Она подняла голову, и глаза ее были полны слез. Она проговорила, не отирая их:
– Боюсь я.
– Кого боишься?
– Всех. Не знаю.
– И меня?
– И… тебя боюсь.
– Меня-то что?
– Зачем так говоришь?.. Уже все прошло… Зачем зря бередить?
«Зря». Опять это «зря». Короткое, но страшное слово,
– Чего же тебе нужно? – вдруг спросила она, взглянув на меня.
Что ей ответить? Я похолодел под взглядом ее голубых глаз. Да точно ли они голубые? И уже высохли слезы на них. И были то не глаза ее, а голубые ледяшки.
Множество «зря». Любил ее зря, зря вовремя не дал отпора Федоре, зря испугался тогда, и зря вот приехал сюда, и совсем зря желал свидания. Так мне и надо.
Глухим голосом я тяжело спросил:
– Значит, ты теперь не любишь меня?
– Нет.
Все.
Радуйся, Федора, твоя взяла…
Радуйся, сапожник Жуков Иван. Твоя взяла.
Уезжай, Петр. Твоя не взяла.
«Нет, нет и нет!»
Федя угрюмо смотрит на меня, а я чувствую, как проваливаюсь сквозь земляной пол.
– Спасибо, Лена.
Она молча встает, не глядя, протягивает мне руку. Я холодно жму ее руку, чужую, уже не мою.

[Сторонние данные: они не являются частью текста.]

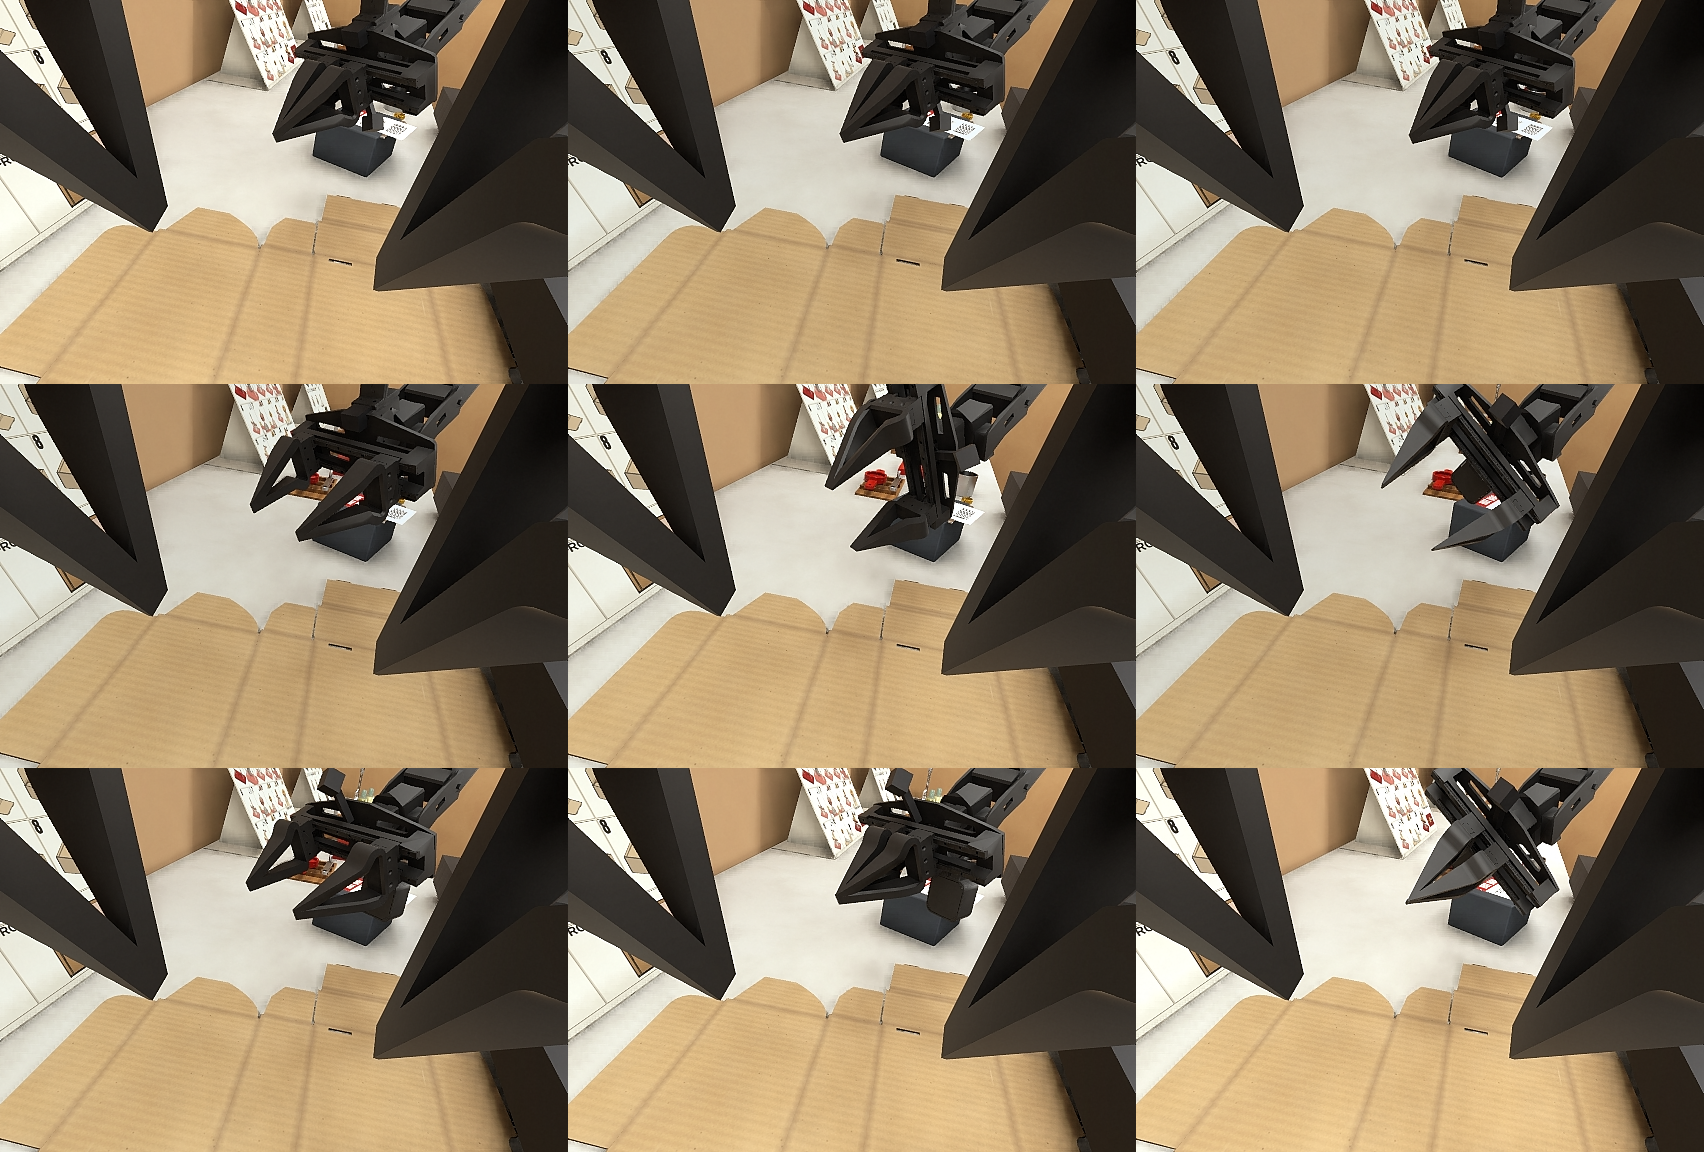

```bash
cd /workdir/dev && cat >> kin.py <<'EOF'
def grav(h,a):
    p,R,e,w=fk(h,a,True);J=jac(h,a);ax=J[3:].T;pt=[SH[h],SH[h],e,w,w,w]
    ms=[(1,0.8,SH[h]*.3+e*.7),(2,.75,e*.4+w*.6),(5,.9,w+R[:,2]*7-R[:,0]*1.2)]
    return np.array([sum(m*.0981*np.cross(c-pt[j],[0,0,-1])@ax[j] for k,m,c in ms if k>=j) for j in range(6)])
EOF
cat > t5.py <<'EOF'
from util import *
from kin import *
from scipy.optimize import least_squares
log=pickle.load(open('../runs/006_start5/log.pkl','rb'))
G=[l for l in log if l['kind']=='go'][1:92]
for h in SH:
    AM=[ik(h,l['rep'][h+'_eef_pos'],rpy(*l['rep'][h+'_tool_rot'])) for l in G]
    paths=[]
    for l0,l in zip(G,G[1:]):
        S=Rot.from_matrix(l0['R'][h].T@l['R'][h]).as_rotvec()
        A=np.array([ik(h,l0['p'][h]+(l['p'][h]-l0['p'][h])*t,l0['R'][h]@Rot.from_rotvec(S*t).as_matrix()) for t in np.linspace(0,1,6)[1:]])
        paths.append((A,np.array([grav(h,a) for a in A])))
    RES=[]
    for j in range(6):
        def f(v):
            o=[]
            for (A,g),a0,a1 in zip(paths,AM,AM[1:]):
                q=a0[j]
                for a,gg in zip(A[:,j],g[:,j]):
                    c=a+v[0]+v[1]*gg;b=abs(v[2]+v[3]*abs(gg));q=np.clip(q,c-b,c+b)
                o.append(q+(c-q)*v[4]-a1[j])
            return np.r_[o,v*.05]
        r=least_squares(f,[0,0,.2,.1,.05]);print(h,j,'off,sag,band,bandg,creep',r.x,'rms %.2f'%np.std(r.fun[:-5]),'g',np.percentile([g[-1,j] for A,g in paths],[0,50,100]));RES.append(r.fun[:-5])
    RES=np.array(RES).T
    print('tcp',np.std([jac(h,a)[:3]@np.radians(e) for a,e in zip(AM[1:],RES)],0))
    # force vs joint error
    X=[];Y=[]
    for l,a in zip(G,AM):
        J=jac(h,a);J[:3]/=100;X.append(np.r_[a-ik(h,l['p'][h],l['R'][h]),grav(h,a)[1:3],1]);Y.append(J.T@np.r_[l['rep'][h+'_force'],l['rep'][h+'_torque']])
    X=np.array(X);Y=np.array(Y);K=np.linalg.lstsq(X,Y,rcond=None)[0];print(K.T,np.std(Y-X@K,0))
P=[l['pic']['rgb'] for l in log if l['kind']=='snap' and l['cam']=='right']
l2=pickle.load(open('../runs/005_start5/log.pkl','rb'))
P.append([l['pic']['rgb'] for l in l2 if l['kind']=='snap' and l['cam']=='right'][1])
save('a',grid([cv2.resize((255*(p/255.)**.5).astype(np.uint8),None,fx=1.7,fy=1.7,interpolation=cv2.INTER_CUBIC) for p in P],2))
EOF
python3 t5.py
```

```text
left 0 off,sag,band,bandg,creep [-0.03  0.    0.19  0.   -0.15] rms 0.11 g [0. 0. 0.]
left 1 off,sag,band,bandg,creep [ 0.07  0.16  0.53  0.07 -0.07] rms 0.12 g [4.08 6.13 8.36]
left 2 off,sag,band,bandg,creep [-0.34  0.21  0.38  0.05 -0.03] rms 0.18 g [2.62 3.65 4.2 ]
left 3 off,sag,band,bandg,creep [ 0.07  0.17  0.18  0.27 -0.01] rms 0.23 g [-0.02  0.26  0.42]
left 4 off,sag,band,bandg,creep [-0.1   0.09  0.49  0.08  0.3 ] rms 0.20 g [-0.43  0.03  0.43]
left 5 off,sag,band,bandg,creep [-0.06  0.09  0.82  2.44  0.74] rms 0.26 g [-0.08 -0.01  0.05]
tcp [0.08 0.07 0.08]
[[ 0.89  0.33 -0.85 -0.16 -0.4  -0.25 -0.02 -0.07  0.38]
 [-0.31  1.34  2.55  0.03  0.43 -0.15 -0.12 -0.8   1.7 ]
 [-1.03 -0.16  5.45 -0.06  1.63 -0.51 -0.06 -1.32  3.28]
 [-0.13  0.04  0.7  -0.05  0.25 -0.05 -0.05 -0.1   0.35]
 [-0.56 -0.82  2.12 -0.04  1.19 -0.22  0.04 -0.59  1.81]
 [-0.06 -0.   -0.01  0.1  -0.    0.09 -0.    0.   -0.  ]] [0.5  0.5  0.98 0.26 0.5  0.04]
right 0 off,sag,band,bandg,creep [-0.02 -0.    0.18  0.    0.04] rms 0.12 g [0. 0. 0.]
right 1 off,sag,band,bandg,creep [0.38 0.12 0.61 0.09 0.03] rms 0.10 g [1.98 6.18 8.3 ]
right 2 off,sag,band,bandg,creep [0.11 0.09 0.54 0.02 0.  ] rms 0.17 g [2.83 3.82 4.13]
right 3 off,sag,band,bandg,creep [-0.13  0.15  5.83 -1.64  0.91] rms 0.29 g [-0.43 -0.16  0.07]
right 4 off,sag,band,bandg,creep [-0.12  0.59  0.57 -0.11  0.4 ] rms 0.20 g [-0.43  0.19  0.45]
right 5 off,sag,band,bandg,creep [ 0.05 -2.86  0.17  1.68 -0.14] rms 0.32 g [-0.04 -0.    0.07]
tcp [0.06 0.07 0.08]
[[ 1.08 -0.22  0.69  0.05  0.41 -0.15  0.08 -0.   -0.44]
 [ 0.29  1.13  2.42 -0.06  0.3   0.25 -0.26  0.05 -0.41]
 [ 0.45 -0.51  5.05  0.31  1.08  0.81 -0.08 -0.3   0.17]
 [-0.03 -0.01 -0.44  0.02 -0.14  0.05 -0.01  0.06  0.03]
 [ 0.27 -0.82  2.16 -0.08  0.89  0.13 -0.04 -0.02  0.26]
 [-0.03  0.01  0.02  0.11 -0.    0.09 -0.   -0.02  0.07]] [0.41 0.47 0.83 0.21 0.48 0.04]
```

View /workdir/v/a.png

И странно – чувствую вместе с горечью какое-то облегчение. Очень странно. Словно я освободился от чего– то, давно гнетущего меня. От какого-то сладкого, но непомерно тяжелого груза.
Лена прошла в открытую дверь избы мимо Феди. Федя покосился на нее, а Жуков смотрел на меня, и не поймешь, то ли довольная, то ли злорадная улыбка перекосила его курносое лицо. Нет, не поймешь. А я только посмотрел в спину Лены как бы напоследок, и она скрылась от меня во тьме избы.